THERE’S MORE TO SOCIAL MEDIA THAN JUST SOCIALISING
- First graduate recruit lands full-time job
- New key post for former trainee Abby
- Research on IT role in education to continue
Every young person it seems knows how to use social media to keep in touch with their friends and the latest gossip. But how many use it as an educational tool or know how it could be applied in a future career?
Abby Wilson, 22, is aware that there is more than just the social side to social media and says it will play an increasing role in the classroom and the workplace in future.
Abby, from Inverness, has just started a full-time role with IT firm Fujitsu after being the first recruit to a year-long graduate placement programme.
She is now a service controller, detailing the responsibilities Fujitsu has in the provision of services under the £66 million contract to upgrade The Highland Council’s schools and office IT networks.
At the same time she is continuing her research, started during her 12-month placement, on the use of technology in the classroom.
The Strathclyde University graduate has worked with educationalists across the Highlands, but has also used new technology to connect to people in England and Australia, while also speaking to other researchers in America via Twitter.
The information she gathers will be used to help inform Fujitsu’s future thinking on the huge challenges and opportunities that present themselves from the ICT advances in education and training.
“IT is going to play a much bigger part in education worldwide in future”, said Abby. “It’s already firmly cemented in business and the education sector is still catching up.
“There are so many potential applications and they can be school-dependent or area-dependent. It’s what is most suitable for the pupils.
“There is a need to link schools and business together better and IT can help with that. Social media would be an excellent way of doing that if it’s utilised in the right way.
“While many young people are very familiar with new technology and social media they are still not sure how it can benefit them.
“They use these platforms without thinking about it. They don’t connect social media with educational benefits or how they could use it in a different way other than chatting to their friends.”
Jim Brophy, Client Director, Fujitsu Services Ltd Scotland, said: “We are delighted that Abby is now a full-time employee. During the year-long placement period she demonstrated an enthusiastic and fresh approach to IT thinking which will help inform our future thinking.
“The graduate placement scheme brings real benefits to Highland and Scottish-based business operations like ours and we will continue this initiative as part of our plans to create new jobs in this important field.”
Earlier this year Abby organised HI SGIL, a technology innovation and skills event at Eden Court Theatre, that brought together some of the world’s leading IT companies – including Fujitsu, Microsoft, Stormfront and Lego Education- to highlight the uses of technology in the workplace and how creativity in learning is helping businesses grow.
The industry giants joined Highland-based firms, The Highland Council, Highlands and Islands Enterprise, Talent Scotland, government agencies and the University of the Highlands and Islands in outlining to young people and educators the value of technology.
Fujitsu has now decided it will be an annual event due to the positive feedback from exhibitors and the public.
Abby added: “HI SGIL was a good way for pupils to experience how technology is used imaginatively in business, and explore a wide variety of potential career paths.
“It is really important we get the message across about the skills and training required in certain industries.”
Websites like My KindaCrowd.com also link businesses and organisations with schools and colleges in the UK, setting young people challenges and giving them the chance to win prizes, cash, work-experience and even jobs.
Fujitsu used My KindaCrowd as part of a global conversation on how best to use the power of the K Computer, the fastest in the world, to solve world issues such as climate change and fighting crime.

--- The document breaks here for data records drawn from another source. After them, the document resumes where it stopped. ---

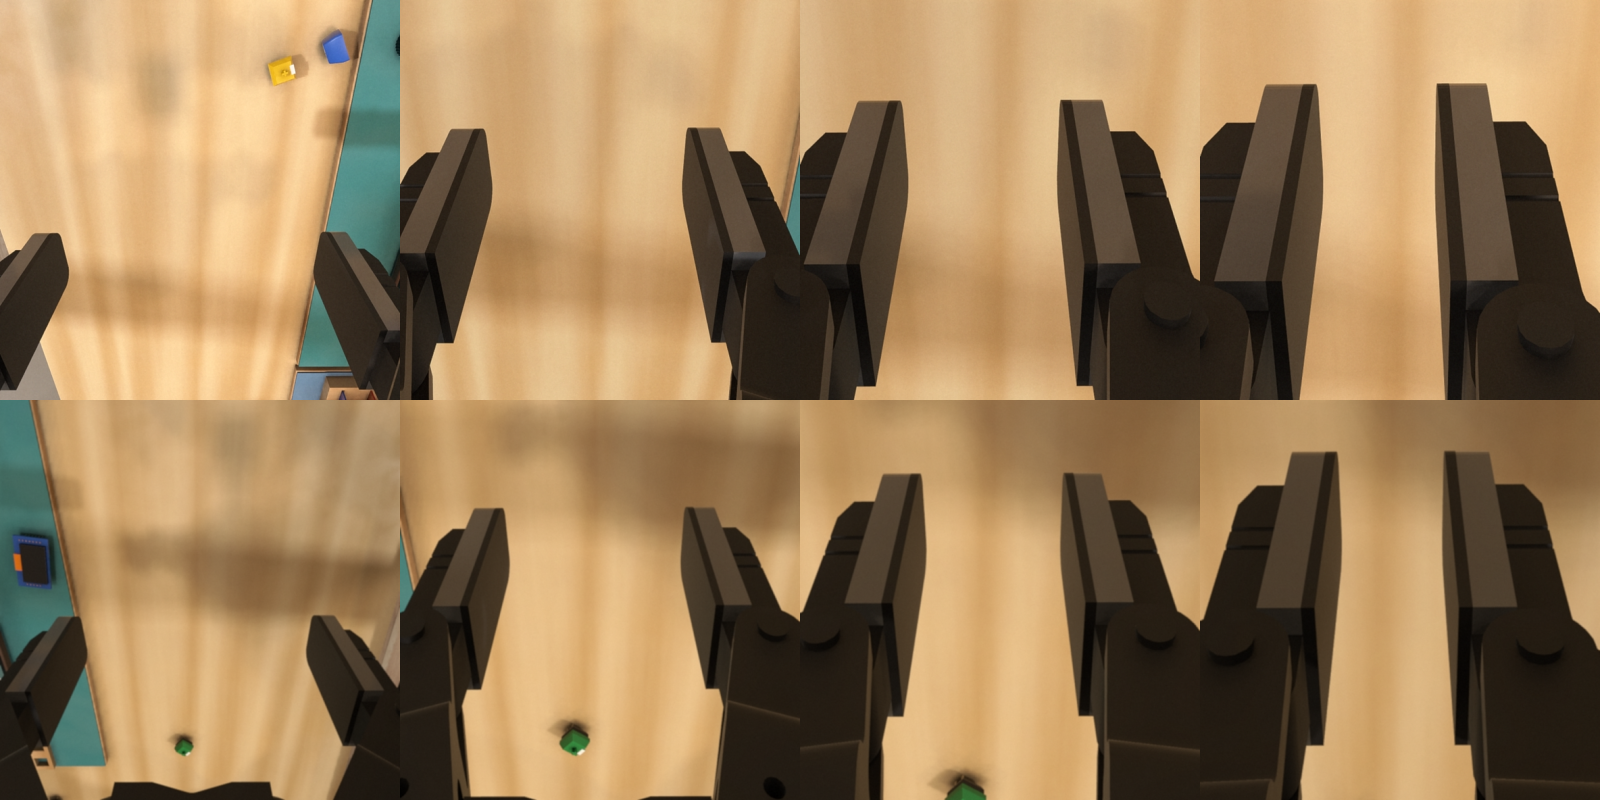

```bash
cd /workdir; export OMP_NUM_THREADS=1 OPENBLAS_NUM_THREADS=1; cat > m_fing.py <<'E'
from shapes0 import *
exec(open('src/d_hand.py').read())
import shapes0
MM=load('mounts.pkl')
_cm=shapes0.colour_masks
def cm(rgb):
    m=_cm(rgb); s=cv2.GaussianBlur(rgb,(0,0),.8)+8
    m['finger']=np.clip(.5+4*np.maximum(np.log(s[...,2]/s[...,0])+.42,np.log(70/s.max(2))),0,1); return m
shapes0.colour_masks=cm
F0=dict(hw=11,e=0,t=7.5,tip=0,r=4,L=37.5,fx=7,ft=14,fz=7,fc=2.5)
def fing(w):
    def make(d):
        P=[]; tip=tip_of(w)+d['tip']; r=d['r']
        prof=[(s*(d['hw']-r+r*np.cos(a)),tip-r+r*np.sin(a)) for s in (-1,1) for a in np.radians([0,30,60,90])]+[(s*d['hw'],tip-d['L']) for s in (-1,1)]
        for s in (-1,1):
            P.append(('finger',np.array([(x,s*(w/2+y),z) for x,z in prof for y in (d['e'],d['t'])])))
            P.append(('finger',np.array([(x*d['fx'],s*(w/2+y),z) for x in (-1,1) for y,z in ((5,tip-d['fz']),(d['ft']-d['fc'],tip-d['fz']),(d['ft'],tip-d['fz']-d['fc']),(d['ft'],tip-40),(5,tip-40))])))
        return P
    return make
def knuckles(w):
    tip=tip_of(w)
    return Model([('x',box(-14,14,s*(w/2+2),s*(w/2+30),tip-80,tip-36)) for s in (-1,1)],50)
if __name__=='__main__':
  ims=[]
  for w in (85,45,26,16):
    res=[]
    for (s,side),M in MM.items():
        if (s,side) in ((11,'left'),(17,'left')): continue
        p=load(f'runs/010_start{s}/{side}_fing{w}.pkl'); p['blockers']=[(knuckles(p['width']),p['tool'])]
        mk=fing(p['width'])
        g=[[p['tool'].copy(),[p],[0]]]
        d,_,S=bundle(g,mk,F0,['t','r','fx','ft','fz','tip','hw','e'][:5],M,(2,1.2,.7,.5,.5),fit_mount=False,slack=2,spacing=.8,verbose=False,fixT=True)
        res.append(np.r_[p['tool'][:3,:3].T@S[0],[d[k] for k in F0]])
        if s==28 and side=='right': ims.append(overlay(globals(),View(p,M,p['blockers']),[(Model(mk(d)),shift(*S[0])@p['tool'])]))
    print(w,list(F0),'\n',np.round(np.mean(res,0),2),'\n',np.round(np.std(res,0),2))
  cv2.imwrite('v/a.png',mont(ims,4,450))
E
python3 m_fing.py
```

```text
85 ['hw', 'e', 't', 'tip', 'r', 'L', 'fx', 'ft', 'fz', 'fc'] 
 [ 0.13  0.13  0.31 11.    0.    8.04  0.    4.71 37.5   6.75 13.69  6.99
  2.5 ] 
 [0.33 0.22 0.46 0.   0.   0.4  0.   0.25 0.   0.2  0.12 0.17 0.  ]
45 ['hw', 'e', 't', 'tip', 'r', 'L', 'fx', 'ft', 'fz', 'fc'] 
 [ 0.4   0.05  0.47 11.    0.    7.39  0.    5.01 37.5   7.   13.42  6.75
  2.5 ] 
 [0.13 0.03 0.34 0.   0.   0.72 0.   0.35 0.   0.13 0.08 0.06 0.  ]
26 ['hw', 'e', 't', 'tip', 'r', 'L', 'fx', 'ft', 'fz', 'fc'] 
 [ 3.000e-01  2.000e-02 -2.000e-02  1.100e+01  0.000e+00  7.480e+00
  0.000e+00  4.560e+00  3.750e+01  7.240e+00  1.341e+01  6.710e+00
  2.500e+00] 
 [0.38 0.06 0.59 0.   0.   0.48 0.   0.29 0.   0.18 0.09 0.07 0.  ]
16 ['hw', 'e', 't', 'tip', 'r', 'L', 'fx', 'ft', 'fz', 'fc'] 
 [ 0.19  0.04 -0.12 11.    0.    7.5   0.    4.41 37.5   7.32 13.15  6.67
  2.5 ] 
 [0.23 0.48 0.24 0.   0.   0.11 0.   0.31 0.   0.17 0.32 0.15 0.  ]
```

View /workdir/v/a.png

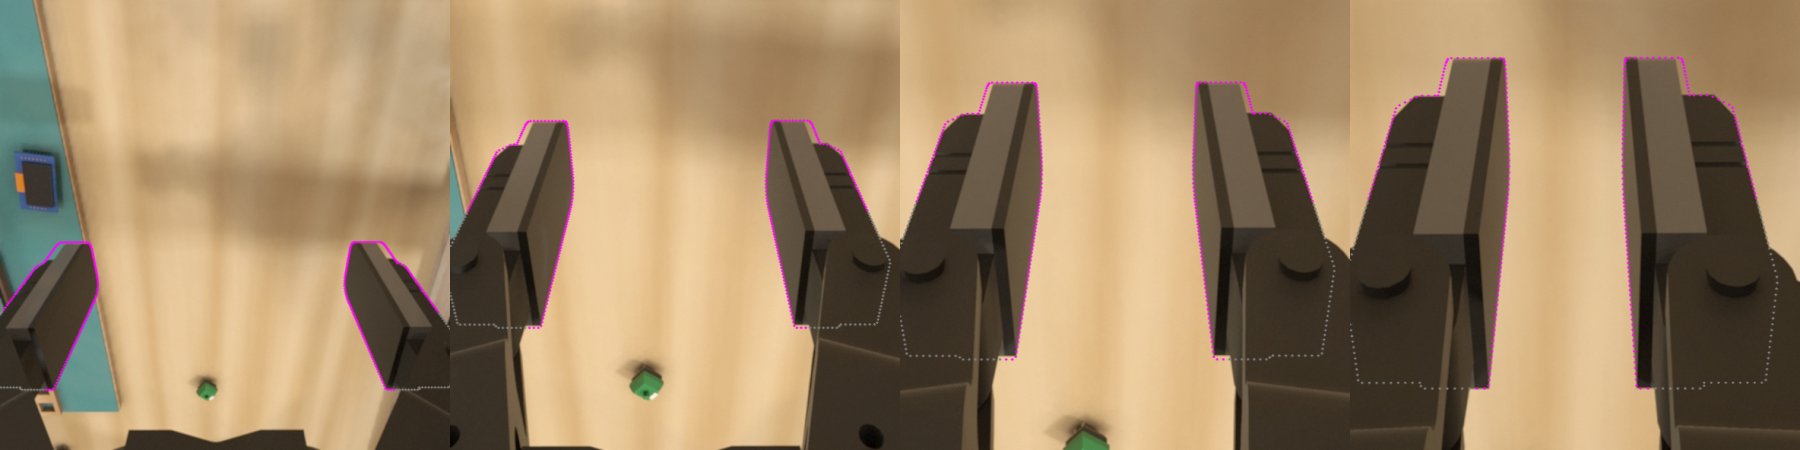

Abby spotted the Fujitsu opportunity online through TalentScotland, the Scottish Government initiative which runs the graduate placement assistance scheme for businesses, funded in the north by Highlands and Islands Enterprise with support from the European Regional Development Fund.
She said it was an extremely positive experience which she recommends to others: “It’s a great scheme because you come in for a specific purpose and do something that otherwise the business may not have the resources to do.
“It’s was a huge learning curve, but I learned so much about the business and I believe it was much more benefit than doing another year at university.”